Damages in ICBC Injury Case


In making the above-noted award , Justice Jenkins said the following:


[22] Plaintiff’s counsel claims non-pecuniary damages in the range of $30,000 to $40,000. Authorities relied upon by counsel for the defendants point to a range of $5,000 to $11,000. The gap between the two sets of authorities is mainly explained by the duration of the pain and suffering experienced by the plaintiffs in each case.

[26]Considering all of the above findings and authorities, I find the plaintiff to be entitled to a total of $25,000 in non-pecuniary damages which includes $5,000 for diminishment of homemaking capacity. Homemaking was a very significant activity for Ms. Hussain before the accident and it is clear that she struggled at that activity for some time thereafter.

[27] The award of $5,000 for diminishment of homemaking capacity takes into consideration the recent comments of Madam Justice Kirkpatrick in O’Connell v. Yung, 2012 BCCA 57 [O’Connell]. In O’Connell, Kirkpatrick J.A. reiterated the distinction between awards for loss of homemaking capacity and awards for the cost of future care. At para. 67, Kirkpatrick J.A. characterized an award given to a plaintiff for loss of homemaking capacity in the following manner:


[67] … it is the loss of a capacity – an asset – that is compensated. Accordingly, because the award reflects the loss of a personal capacity, it is not dependent upon whether replacement housekeeping costs are actually incurred.


[28] The Court in O’Connell distinguished awards for loss of homemaking capacity from awards for the cost of future care, stating at para. 67 that “[u]nlike loss of housekeeping capacity awards, damages for the cost of future care are directly related to the expenses that may reasonably be expected to be required”. Thus, the Court in O’Connell held at para. 68 that the trial judge erred in “concluding that future care costs are payable whether or not they may be incurred in the future.”


[29] The Court in O’Connell also considered the decisions in Kroeker v.

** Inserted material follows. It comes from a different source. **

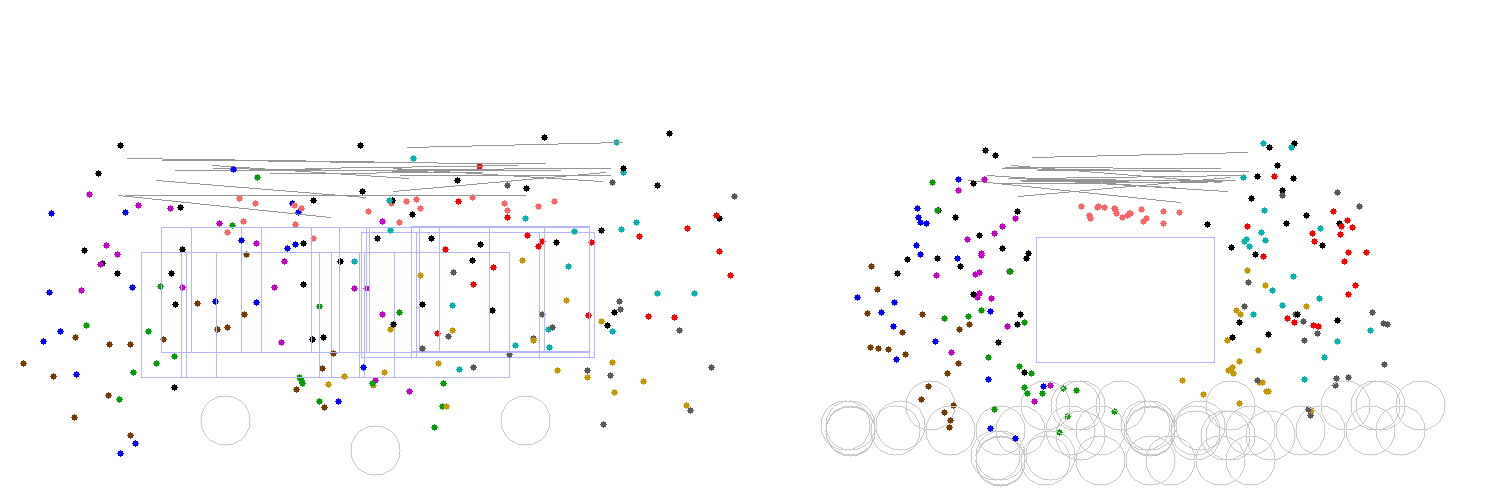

Jansen (1995), 123 D.L.R. (4th) 652, 4 B.C.L.R. (3d) 178 (C.A.), and McTavish v. MacGillivray, 2000 BCCA 164, 74 B.C.L.R. (3d) 281 [McTavish]. The Court in O’Connell referred to the following statement of Huddart J.A. in McTavish:


[43] As I have noted, the majority in Kroeker quite clearly decided that a reasonable award for the loss of the capacity to do housework was appropriate whether that loss occurred before or after trial. It was, in my view, equally clear that it mattered not whether replacement services had been or would be hired.


[30] I find the above statement in McTavish to be of assistance in the case at bar, as the plaintiff’s difficulties pertaining to homemaking caused by the injuries she sustained in the accident occurred before trial.